The representative for Morena, Andrea Chávez, is at the center of public scrutiny like never before. This Tuesday night, Chávez withdrew from a citizen complaint to which she signed up, against some journalists for political gender violence, which caused her a barrage of criticism. Those accused were, among others, authors of notes in which the probable use of an official plane, in January of this year, that the former Secretary of Government, Adán Augusto López, would have made in the report on Chávez’s functions and activities was questioned. , in Ciudad Juárez. On that flight, according to information from the portal Political Animalthe former secretary and the federal representative would have moved along with their family.
According to public documents from the National Electoral Institute (INE), the complaint was made by citizen Yadira Macorro Morales, on October 6 “against whoever or those who are responsible for acts of political violence against women based on gender, to the detriment of the deputy, for the dissemination of various comments on the social network Just a few days later, on October 12, Chávez gave the consent to begin the sanctioning procedure and requested precautionary measures. One of the key phases in this type of process.
Among the requests presented in that complaint, was the investigation and analysis of 24 electronic links—indicated by the complainants as illegal—that referred to articles and content published on the Internet that made reference to the deputy. The official documents note that three comments on social network It was until the names of the journalists mentioned began to be known that everything began to grow.
Through his social networks, Daniel Moreno, editorial director of the portal Political Animalsaid this Wednesday: “In the lawsuit of Representative Andrea Chávez there are two journalists from Political Animal accused of ‘political gender violence’. Arturo Daen, author of the note and Nayeli Roldán, for tweeting it (Yes, for tweeting the note!). “Both accused of political violence,” he says in two of his publications. The note he refers to is published last September 20 with the owner ‘Ghost flight’: Segob, Sedena and GN hide how Adán Augusto traveled to Andrea Chávez’s report in Juárez.
In that article, the author refers to the fact that on the day of Representative Chávez’s report, January 28 in Ciudad Juárez – where she is originally from – a flight of a plane used by the National Guard to the same place where Adán Augusto López, assistant to the event, traveled. At the same time, a photo was released in which Chávez appeared in the company of her parents on what appeared to be a private plane. Political Animal He claims to have requested information about who traveled on the former secretary’s flight, to which the ministries of the Interior, Defense and Public Security responded “that they did not know.” Chávez, for his part, clarified in a video that he had not used any official plane and that he had not accompanied Adán Augusto López either.

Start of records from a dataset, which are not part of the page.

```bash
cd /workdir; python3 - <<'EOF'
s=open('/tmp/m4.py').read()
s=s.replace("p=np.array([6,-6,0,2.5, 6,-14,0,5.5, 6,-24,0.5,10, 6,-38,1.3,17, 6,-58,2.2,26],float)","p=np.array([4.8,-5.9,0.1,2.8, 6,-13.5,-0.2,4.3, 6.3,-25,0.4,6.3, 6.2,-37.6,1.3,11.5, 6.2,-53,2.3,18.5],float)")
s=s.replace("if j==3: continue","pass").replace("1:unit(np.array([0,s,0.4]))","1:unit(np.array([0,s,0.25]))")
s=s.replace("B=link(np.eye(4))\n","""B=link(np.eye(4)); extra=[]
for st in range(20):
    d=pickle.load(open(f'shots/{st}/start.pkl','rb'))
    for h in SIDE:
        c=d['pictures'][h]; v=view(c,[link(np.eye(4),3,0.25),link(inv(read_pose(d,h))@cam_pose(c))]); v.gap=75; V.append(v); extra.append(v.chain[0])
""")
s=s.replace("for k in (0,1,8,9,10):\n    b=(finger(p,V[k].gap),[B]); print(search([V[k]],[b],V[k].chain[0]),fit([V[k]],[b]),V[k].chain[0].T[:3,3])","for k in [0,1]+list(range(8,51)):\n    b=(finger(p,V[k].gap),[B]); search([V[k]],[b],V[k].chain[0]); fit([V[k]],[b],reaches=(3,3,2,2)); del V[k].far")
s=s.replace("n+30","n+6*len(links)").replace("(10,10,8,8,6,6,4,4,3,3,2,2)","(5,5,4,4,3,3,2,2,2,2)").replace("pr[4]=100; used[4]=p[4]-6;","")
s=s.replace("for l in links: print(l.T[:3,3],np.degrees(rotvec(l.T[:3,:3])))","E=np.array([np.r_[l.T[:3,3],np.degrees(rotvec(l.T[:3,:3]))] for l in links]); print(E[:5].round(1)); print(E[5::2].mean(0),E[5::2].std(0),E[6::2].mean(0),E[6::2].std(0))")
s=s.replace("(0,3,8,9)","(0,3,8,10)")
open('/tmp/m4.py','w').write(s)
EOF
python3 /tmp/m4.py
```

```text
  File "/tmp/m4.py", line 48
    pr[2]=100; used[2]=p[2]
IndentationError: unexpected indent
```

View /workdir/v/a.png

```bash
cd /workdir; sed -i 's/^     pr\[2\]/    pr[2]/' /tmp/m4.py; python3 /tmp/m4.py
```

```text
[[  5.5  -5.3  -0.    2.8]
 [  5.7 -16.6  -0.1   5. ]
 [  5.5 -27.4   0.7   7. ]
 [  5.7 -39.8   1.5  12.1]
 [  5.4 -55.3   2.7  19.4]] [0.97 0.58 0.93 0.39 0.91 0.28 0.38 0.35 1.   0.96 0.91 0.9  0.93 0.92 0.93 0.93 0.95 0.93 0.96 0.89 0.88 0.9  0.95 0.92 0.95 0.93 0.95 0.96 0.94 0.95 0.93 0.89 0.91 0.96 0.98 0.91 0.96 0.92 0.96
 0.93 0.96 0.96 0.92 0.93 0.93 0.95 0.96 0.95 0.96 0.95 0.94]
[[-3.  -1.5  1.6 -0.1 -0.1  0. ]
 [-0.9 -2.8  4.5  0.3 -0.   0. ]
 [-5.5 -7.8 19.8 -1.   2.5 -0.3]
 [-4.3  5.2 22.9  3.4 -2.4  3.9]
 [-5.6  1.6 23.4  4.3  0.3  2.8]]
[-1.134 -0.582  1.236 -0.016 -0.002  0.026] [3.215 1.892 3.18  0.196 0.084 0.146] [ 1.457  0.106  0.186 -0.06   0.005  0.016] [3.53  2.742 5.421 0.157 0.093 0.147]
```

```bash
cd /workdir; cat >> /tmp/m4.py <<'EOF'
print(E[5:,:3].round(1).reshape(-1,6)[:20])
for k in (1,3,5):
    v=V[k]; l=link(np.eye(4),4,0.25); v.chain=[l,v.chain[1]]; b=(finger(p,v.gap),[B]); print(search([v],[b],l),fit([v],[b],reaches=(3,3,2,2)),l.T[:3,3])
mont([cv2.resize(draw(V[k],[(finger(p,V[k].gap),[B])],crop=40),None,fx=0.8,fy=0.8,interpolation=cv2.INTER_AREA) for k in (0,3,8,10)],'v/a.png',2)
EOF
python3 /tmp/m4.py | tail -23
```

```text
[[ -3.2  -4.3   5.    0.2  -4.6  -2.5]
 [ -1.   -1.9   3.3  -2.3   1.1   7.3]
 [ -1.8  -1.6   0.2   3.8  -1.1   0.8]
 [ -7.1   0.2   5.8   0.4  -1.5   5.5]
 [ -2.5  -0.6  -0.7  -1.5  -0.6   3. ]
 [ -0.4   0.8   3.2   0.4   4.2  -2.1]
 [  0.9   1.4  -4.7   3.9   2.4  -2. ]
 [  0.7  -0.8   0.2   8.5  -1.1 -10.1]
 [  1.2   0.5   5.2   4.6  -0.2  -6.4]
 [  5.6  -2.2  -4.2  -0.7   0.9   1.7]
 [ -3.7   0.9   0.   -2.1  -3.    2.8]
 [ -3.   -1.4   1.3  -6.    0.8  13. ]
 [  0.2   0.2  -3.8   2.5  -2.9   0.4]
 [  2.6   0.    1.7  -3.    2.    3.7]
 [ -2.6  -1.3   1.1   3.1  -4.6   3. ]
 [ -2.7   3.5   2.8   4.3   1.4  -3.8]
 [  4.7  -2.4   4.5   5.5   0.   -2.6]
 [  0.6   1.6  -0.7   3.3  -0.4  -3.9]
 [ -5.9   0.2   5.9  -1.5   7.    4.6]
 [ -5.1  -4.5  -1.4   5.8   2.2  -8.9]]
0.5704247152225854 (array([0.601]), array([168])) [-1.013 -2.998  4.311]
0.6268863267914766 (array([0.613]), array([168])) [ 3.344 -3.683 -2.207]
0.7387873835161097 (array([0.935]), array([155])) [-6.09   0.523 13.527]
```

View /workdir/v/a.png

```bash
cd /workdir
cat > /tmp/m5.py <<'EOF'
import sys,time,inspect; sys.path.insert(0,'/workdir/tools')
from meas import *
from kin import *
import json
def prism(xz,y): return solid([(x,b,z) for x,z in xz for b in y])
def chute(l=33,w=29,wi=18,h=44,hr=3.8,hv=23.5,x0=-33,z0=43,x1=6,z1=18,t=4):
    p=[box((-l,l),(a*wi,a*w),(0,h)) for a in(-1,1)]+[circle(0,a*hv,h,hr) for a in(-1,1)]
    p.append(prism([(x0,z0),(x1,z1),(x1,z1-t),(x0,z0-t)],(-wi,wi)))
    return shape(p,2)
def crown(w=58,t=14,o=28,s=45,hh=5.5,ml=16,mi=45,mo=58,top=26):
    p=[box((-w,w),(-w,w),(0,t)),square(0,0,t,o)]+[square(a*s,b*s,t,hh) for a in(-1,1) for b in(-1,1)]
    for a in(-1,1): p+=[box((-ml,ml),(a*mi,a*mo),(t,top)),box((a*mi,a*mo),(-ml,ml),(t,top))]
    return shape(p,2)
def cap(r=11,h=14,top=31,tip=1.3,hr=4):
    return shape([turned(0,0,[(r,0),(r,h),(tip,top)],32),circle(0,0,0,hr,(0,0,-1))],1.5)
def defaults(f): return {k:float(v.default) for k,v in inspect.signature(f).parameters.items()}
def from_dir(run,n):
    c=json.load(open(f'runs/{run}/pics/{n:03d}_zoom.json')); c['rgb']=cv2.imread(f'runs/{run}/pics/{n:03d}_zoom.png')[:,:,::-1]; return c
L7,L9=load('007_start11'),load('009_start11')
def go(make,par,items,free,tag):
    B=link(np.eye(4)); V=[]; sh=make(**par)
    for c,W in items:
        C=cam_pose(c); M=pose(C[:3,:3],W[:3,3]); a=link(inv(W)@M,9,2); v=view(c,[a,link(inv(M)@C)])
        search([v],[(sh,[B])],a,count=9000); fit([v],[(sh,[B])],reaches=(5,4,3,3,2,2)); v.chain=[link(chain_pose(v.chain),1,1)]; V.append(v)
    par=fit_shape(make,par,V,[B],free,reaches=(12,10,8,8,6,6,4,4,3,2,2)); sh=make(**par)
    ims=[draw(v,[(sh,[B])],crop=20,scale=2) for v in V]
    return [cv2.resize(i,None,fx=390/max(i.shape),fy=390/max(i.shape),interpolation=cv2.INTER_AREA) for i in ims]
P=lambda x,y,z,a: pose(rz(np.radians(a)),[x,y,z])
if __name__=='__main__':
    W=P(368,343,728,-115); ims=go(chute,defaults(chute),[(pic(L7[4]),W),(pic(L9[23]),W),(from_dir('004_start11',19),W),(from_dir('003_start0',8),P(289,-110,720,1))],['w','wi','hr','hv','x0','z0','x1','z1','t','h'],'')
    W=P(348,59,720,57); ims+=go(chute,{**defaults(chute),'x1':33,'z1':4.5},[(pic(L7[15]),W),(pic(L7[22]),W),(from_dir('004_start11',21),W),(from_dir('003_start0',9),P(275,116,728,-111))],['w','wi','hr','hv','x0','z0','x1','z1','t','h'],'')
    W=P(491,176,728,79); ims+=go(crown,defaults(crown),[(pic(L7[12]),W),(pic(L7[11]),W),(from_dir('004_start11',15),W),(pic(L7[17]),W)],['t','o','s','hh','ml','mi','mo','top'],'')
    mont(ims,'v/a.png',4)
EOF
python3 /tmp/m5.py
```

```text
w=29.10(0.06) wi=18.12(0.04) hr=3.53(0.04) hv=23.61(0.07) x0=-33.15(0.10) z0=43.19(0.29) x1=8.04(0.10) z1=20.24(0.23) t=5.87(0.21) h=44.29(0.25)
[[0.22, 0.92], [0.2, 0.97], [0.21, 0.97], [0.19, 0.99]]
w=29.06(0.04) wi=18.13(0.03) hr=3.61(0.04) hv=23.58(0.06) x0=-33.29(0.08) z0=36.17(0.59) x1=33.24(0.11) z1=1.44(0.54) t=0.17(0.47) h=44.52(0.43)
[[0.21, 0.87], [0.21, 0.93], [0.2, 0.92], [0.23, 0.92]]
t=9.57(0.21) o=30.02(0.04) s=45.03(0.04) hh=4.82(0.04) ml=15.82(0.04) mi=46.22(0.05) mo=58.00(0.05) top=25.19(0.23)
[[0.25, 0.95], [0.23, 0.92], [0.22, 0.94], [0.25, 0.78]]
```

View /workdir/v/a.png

The wave of criticism that fell on the federal representative – without former secretary Adán Augusto López taking a position on the matter – has also been directed at the lack of transparency that persists in the six-year term of Andrés Manuel López Obrador and the public singling out of journalists . It is common for Morenista leaders, often sponsored by the National Palace, to label them as “neoliberal opponents”, “chayoteros” and other adjectives that generally attack journalism in Mexico, already punished by violence and precarious.
Publications in various news portals, opinion columns in media such as The financial either The universaltweets that replicated the opacity on Government flights, as well as messages from personalities such as Guadalupe Loaeza, Lilly Téllez, Chumel Torres and Fernando Belaunzarán, were included in the lawsuit from which the deputy has already withdrawn.
Although political violence based on gender is an issue that has been brought to the table more forcefully in recent months—and that also responds to the increasingly high participation of women in the country’s political and public life—the The case of this second lawsuit filed by Representative Chávez has gone further, according to its critics. Reaching journalistic expressions based on investigations and requests for information beyond references to her personal life that justify the law to confirm political violence based on gender.
Chávez’s first complaint against Denise Dresser
“It is not just an issue of having a girlfriend in the campaign” and “it is an issue of skirts,” these were some of the statements that political scientist and academic Denise Dresser made with reference to Representative Andrea Chávez, on August 15. , in a television program, and which earned him a sanction from the TEPJF for political gender violence.
On her social networks, the Morena representative celebrated the court’s decision: “According to the judges, her words on television, where she invented a courtship for me with a political leader to whom, according to her, I owe my position, ‘were loaded with symbolic, psychological and verbal violence, based on gender stereotypes, violating my political-electoral rights with attacks on my private life and my condition as a woman,” she said.
The TEPJF also imposed a fine of 20,748 pesos on Dresser and added her to the Register of Persons Sanctioned in Matters of Political Gender Violence for a period of one year and six months. He also forced the academic to apologize. The political scientist reported this Wednesday that she will challenge the resolution, considering that the sentence is “exaggerated” and that other public actors have incurred “more serious” attacks of this type.